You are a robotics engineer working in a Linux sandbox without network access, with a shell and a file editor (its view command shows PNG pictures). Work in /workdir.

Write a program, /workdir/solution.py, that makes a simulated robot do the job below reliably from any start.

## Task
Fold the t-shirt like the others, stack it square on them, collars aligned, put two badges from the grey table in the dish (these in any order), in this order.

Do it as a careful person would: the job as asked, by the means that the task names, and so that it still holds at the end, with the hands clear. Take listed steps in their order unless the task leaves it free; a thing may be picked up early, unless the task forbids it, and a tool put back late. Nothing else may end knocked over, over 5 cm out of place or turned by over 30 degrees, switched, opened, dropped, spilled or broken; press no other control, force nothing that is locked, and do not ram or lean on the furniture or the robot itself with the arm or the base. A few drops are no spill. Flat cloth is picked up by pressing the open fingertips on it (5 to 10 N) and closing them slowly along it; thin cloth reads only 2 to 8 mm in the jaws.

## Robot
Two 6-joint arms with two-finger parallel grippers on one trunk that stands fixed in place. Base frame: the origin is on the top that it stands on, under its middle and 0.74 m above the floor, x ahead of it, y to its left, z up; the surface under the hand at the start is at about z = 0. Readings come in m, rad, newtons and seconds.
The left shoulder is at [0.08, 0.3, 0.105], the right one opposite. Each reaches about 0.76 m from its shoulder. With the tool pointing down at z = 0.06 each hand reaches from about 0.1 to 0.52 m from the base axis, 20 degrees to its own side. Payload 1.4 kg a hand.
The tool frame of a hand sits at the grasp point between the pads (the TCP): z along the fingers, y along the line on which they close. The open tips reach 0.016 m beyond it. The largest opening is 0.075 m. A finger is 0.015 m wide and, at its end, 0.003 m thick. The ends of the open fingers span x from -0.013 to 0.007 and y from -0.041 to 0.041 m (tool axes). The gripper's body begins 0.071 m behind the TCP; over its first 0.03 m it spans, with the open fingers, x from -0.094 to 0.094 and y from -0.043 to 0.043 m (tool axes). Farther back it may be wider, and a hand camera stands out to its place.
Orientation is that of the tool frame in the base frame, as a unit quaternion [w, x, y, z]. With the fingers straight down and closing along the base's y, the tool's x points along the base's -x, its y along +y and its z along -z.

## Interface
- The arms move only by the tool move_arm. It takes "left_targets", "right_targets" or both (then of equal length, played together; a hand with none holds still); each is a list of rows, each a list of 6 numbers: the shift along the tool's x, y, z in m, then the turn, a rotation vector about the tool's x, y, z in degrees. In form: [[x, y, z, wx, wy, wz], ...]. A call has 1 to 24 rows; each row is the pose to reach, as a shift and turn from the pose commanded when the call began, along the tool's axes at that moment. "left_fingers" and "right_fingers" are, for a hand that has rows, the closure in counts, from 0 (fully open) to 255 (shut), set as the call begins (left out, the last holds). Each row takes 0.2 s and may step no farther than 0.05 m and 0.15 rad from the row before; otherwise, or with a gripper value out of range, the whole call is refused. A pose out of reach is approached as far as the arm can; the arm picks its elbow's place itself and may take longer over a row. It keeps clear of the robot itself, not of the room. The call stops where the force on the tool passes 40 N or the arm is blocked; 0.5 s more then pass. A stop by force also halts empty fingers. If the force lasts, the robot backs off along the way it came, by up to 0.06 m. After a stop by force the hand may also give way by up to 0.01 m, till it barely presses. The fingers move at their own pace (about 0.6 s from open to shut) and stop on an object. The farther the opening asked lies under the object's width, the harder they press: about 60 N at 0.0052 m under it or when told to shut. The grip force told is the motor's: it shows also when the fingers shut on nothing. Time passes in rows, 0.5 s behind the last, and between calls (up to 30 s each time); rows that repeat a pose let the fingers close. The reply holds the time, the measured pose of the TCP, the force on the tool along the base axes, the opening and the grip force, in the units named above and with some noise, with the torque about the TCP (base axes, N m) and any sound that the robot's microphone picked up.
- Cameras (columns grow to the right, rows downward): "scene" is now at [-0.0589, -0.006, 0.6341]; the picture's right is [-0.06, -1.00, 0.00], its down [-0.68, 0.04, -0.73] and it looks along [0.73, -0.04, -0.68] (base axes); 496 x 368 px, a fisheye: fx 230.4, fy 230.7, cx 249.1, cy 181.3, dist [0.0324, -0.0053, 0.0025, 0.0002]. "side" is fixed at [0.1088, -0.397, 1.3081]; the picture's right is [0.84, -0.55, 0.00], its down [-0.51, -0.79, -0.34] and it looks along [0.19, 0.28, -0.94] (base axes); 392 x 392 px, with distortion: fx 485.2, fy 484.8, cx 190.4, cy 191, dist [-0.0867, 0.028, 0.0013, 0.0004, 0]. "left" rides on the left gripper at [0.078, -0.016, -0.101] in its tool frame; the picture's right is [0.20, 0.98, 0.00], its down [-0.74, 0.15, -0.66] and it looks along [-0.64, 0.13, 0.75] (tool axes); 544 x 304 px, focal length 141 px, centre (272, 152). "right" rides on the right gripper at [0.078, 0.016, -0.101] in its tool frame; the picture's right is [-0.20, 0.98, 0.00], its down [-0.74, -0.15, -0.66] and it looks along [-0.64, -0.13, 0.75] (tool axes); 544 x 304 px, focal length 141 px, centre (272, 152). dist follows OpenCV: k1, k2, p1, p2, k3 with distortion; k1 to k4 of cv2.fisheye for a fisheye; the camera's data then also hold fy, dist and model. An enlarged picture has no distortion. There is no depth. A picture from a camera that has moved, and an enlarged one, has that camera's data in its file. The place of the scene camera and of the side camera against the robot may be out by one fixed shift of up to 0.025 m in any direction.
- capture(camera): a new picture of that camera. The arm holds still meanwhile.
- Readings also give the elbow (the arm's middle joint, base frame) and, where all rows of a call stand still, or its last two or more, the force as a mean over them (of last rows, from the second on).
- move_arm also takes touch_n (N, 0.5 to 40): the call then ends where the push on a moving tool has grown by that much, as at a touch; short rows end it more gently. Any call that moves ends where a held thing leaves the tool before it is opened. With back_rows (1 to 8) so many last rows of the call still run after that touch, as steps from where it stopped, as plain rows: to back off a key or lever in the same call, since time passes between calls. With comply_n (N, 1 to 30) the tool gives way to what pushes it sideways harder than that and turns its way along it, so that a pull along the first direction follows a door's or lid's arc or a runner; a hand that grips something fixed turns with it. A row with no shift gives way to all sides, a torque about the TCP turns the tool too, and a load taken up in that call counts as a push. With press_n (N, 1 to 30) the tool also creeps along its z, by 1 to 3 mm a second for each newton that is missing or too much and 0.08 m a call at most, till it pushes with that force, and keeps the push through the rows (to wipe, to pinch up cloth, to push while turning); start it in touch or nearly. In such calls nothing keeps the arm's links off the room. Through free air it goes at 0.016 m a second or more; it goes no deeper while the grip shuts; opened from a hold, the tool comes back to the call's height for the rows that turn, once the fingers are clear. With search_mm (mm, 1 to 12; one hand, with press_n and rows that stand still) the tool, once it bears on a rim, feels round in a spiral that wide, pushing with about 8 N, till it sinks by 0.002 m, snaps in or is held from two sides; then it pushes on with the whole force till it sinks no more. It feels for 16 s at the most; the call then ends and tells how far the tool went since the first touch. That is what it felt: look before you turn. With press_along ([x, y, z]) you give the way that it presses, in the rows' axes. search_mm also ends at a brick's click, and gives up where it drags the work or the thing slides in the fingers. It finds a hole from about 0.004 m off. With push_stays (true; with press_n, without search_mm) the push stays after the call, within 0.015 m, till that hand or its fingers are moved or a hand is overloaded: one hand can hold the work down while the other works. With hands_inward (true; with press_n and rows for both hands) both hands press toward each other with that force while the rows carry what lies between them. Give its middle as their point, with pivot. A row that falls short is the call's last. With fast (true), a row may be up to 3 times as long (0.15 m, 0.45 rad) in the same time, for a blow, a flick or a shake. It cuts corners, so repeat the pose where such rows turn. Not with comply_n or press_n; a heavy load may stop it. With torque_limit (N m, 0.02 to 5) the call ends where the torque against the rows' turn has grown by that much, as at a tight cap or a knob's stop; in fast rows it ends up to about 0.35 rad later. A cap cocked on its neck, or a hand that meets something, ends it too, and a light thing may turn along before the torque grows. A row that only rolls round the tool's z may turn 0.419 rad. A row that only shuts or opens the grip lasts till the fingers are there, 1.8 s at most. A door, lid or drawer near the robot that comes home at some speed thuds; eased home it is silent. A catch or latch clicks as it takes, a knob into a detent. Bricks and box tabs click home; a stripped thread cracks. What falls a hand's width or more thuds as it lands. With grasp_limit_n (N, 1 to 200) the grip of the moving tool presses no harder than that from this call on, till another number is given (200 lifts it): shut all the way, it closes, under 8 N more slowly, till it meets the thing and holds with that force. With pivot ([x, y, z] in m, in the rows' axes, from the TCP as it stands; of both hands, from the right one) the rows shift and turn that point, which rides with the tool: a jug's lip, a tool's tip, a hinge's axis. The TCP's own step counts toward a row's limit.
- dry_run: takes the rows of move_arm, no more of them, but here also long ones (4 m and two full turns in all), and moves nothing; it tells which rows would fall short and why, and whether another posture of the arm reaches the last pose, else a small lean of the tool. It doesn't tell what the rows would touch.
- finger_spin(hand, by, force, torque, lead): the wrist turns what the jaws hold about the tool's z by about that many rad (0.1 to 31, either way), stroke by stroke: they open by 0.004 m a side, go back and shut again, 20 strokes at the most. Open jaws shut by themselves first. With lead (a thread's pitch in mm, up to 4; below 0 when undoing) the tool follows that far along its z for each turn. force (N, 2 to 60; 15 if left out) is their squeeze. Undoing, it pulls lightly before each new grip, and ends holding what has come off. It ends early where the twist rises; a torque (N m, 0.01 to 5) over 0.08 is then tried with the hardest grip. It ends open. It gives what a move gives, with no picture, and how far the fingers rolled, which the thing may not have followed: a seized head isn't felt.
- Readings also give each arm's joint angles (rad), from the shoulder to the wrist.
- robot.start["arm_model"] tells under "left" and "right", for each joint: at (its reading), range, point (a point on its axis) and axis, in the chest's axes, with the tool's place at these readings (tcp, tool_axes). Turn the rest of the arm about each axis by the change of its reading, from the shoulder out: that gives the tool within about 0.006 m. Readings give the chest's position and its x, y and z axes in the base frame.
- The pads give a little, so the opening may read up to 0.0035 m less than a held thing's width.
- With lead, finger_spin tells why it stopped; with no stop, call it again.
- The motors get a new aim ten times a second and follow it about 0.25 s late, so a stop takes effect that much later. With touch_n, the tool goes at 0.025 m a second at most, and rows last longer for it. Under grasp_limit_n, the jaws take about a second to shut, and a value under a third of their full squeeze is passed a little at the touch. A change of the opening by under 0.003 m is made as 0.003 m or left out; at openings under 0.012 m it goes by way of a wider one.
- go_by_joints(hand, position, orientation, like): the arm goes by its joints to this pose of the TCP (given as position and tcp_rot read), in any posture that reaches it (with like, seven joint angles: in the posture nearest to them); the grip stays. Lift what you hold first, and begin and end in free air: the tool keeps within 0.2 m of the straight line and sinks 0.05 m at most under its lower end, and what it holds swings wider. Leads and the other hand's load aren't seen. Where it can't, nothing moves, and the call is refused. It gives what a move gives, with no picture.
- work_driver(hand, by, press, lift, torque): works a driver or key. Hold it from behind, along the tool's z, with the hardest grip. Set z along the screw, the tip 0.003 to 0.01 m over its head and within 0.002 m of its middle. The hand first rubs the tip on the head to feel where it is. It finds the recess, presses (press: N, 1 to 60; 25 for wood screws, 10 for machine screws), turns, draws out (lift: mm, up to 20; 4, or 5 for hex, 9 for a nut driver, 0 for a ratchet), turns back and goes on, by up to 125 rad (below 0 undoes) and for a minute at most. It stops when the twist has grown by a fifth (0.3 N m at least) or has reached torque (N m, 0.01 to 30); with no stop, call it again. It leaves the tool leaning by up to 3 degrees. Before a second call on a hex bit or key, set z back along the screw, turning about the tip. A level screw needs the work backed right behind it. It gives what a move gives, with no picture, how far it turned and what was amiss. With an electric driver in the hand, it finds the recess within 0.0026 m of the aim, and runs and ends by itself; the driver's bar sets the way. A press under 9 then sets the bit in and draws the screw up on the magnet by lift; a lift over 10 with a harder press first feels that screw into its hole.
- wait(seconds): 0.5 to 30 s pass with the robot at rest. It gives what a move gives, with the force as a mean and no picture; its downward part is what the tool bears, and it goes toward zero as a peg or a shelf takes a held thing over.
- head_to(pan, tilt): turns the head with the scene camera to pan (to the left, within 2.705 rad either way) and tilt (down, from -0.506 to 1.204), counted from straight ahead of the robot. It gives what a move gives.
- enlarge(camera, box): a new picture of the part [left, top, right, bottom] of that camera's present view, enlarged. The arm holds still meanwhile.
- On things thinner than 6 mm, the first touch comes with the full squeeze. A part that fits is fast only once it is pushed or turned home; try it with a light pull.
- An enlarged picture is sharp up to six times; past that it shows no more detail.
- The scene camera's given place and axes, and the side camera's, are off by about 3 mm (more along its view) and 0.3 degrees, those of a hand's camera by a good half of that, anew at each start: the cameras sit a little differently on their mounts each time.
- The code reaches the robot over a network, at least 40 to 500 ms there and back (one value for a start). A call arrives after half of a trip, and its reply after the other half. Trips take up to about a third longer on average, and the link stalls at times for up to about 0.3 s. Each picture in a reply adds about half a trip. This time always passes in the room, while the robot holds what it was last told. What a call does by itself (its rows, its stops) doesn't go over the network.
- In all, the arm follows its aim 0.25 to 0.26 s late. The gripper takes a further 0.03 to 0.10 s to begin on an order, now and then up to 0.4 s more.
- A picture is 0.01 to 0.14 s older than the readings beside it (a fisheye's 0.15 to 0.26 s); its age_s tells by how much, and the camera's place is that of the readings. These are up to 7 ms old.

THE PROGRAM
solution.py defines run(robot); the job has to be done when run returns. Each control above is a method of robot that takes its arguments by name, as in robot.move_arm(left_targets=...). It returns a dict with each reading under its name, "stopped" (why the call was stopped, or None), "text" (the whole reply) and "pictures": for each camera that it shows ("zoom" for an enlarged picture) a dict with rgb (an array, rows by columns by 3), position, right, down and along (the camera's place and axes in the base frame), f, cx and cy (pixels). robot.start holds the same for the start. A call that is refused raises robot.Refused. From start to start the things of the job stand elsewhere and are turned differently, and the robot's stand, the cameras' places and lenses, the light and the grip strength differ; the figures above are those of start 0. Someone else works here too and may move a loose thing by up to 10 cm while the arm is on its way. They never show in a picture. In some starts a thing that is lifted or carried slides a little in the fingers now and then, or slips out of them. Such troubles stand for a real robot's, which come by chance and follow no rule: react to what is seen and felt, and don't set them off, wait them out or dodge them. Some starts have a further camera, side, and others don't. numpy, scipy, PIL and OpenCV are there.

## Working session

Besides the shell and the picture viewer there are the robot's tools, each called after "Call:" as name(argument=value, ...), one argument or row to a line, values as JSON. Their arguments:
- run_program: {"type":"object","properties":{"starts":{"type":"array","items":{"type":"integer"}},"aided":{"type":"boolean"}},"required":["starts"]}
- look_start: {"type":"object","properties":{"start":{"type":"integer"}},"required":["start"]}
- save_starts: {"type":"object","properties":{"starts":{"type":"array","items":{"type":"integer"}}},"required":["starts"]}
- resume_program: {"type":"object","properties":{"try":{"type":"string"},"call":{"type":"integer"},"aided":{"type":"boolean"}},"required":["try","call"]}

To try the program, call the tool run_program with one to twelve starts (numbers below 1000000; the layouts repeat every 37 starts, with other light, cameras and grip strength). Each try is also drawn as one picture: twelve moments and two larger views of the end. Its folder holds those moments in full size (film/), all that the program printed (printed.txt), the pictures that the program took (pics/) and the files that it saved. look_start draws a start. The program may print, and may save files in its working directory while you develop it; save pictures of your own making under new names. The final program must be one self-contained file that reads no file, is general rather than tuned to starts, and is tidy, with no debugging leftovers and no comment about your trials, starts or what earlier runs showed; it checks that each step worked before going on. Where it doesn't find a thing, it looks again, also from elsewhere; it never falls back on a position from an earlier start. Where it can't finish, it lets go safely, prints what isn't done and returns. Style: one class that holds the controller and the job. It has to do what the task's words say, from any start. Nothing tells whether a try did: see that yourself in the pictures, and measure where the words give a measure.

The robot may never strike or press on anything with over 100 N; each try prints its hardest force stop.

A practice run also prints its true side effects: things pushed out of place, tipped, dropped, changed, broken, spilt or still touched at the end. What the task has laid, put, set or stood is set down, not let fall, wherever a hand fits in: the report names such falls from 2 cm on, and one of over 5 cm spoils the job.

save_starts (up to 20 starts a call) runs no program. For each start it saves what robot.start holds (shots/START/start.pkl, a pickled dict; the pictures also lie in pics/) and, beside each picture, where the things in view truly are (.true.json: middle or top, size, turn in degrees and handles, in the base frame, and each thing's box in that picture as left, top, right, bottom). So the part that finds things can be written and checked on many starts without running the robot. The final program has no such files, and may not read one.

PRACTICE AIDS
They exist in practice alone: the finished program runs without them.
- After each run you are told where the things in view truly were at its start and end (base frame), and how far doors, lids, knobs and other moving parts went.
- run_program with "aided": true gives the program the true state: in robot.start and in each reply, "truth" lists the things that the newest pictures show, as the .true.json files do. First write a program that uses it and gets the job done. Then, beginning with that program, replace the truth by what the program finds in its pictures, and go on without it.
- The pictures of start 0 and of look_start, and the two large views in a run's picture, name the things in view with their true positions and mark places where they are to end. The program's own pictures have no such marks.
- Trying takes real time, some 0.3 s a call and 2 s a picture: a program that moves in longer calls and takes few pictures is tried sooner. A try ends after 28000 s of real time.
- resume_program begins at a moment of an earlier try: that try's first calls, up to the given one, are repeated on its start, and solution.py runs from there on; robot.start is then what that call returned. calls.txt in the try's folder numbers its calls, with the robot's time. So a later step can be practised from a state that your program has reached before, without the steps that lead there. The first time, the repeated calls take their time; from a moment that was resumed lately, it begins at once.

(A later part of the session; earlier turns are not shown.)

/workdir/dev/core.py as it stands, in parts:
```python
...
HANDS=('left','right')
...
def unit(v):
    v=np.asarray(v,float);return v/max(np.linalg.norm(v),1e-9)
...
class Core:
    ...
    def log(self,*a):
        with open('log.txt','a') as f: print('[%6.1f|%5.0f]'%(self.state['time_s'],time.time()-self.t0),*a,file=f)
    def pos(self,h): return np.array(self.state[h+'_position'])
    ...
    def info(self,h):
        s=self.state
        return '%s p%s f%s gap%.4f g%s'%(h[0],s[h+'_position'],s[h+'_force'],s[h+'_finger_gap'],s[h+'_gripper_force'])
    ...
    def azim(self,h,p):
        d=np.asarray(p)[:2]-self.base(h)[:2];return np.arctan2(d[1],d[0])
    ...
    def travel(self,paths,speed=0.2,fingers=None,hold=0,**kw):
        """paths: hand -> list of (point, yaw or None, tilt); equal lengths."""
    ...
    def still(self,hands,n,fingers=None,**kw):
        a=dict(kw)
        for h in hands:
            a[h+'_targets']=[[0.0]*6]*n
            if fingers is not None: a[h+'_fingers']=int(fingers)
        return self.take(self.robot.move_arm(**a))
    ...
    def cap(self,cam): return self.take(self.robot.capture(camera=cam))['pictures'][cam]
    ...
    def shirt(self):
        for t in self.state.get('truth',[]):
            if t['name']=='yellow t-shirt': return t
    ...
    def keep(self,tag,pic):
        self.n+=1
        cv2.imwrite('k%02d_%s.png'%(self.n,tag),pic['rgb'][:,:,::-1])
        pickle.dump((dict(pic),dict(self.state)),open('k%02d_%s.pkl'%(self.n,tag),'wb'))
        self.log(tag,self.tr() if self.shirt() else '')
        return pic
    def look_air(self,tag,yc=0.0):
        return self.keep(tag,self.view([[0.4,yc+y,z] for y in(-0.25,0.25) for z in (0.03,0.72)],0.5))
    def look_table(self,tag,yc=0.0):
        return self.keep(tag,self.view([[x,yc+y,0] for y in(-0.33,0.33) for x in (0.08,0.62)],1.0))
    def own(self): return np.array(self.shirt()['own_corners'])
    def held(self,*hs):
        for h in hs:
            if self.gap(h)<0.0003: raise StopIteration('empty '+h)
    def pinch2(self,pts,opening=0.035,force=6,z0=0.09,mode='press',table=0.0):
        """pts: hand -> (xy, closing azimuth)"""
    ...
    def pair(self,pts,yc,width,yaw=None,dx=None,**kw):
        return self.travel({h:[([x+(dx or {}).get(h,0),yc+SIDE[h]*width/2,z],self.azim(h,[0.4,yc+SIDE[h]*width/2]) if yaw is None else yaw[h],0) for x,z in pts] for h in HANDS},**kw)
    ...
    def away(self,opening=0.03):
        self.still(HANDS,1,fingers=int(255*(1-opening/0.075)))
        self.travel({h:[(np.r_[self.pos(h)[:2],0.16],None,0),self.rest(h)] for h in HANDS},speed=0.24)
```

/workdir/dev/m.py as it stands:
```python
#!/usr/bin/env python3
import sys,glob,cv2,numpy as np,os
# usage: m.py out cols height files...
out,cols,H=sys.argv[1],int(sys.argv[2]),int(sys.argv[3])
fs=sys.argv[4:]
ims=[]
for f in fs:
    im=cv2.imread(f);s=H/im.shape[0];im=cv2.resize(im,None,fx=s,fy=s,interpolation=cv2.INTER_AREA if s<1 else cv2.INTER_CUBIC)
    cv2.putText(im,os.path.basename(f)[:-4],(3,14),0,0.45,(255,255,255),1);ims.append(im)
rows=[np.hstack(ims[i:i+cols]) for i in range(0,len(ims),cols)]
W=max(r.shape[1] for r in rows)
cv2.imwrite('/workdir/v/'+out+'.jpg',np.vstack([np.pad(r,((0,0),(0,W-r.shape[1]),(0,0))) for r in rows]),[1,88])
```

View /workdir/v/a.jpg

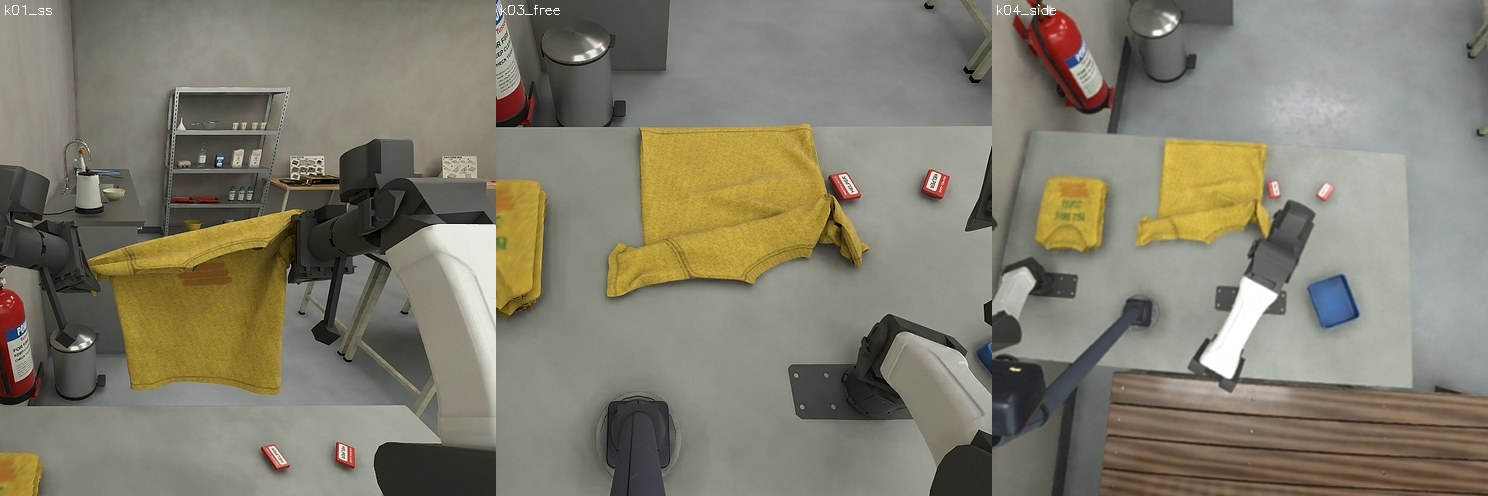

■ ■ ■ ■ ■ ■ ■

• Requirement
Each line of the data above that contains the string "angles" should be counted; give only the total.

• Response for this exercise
2